Several recent studies have involved fitting ‘proximity collars’ to badgers which record instances where badgers encounter other collared individuals. Fitting collars to cattle has demonstrated that, despite ample opportunity, badgers rarely encounter cattle on pastures, which suggests that direct “nose-to-nose” transmission is unlikely. Quantifying regular contacts among collared badgers allows the creation of social networks, and helped show that social behaviour is closely related to bTB infection in the population.
As with other long term wildlife studies, it is this wealth of individual data that is the real strength of the Woodchester Park study. Recent developments in animal tracking technology have also contributed greatly in a species that can be hard to directly observe. Combining this existing knowledge and new approaches offers a real opportunity to understand how differences between individuals influence the spread of disease in wildlife populations.
More Info:
Delahay et al. (2013) Long-term temporal trends and estimated transmission rates for Mycobacterium bovis infection in an undisturbed high-density badger (Meles meles) population. Epidemiology and Infection, 141, 1445-1456.

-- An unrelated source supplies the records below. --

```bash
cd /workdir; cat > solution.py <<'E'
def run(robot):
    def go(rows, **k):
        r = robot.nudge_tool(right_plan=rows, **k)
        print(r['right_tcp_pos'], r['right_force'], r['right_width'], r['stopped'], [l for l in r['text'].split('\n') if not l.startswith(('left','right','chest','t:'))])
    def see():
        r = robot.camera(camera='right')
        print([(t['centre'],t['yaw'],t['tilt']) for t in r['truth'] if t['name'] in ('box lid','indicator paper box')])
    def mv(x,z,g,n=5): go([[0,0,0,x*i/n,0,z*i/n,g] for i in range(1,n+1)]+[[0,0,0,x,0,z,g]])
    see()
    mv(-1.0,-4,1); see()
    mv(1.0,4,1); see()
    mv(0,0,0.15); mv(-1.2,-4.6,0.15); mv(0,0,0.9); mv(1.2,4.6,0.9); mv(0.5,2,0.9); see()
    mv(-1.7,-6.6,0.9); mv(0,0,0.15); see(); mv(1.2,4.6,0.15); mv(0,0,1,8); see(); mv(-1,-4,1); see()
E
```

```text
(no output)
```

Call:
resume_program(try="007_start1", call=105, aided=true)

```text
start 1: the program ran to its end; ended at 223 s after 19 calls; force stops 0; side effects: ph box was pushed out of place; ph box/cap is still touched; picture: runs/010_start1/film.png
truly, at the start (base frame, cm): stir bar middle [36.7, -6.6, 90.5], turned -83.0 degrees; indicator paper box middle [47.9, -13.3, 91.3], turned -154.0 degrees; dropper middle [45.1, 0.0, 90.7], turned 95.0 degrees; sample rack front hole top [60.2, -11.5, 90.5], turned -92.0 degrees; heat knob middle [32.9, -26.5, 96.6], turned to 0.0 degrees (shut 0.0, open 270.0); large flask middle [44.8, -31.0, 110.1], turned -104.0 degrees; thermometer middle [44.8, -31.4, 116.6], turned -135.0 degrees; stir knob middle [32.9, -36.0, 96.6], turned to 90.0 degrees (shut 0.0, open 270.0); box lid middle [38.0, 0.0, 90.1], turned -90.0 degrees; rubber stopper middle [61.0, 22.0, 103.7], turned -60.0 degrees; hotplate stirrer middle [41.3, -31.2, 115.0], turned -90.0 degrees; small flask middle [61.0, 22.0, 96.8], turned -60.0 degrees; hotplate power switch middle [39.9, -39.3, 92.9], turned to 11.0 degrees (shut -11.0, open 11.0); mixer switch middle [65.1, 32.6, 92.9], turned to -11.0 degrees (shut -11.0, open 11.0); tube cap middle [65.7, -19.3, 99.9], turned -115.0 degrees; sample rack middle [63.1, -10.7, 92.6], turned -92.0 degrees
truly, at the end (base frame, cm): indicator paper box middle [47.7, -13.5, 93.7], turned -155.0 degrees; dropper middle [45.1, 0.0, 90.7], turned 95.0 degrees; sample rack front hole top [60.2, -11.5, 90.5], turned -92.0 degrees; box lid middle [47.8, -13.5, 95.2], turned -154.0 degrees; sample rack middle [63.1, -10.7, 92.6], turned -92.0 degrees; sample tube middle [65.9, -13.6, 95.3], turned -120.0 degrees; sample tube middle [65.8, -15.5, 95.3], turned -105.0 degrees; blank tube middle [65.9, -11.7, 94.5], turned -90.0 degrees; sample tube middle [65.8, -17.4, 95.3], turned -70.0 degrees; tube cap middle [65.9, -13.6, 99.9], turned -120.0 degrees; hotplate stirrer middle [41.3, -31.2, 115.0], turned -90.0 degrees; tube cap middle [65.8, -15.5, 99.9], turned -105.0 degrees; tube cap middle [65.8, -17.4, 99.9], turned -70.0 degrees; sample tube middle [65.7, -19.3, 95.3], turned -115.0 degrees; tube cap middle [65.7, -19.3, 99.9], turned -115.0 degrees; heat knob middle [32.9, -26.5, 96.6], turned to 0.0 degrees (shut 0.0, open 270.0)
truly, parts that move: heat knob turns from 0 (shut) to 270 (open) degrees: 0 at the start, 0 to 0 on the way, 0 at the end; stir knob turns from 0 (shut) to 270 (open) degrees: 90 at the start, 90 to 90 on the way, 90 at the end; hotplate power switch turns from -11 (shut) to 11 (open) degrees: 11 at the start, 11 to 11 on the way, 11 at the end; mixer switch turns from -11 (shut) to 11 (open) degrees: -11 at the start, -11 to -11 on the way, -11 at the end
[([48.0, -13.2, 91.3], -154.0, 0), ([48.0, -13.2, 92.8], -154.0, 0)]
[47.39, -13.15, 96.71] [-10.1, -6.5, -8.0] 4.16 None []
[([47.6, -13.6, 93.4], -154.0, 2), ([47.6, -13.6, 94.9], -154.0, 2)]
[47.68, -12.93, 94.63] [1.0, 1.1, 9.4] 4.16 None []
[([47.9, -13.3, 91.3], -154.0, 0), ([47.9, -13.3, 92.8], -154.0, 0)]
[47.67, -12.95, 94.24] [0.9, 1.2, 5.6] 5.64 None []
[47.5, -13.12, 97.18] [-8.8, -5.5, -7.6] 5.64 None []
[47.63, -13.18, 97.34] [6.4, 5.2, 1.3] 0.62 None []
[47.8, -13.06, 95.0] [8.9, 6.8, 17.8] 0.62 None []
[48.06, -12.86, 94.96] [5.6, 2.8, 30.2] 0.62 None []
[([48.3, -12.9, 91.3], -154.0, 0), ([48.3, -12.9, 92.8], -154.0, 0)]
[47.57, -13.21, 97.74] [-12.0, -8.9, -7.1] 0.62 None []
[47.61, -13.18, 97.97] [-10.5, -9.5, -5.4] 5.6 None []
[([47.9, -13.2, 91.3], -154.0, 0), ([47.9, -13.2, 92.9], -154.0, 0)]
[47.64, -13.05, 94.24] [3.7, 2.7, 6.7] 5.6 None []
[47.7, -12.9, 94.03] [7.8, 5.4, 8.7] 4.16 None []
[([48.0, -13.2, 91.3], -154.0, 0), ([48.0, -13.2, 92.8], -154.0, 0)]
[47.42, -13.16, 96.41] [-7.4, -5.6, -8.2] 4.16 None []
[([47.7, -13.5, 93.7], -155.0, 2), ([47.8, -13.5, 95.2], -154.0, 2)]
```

Drewe et al. (2013) Patterns of direct and indirect contact between cattle and badgers naturally infected with tuberculosis. Epidemiology and Infection, 141, 1467-1475.
Garnett et al. (2005) Ranging behaviour of European badgers (Meles meles) in relation to bovine tuberculosis (Mycobacterium bovis) infection. Applied Animal Behaviour Science, 94, 331-340.
Robertson et al. (2014) Individual foraging specialisation in a social mammal: the European badger (Meles meles). Oecologia, 176, 409-421.
Vicente et al. (2007) Social organization and movement influence the incidence of bovine tuberculosis in an undisturbed high-density badger Meles meles population. Journal of Animal Ecology, 348-360.
Weber et al. (2013) Denning behaviour of the European badger (Meles meles) correlates with bovine tuberculosis infection status. Behavioral Ecology and Sociobiology, 67, 471-479.
Weber et al. (2013) Badger social networks correlate with tuberculosis infection. Current Biology, 23, R915-R916.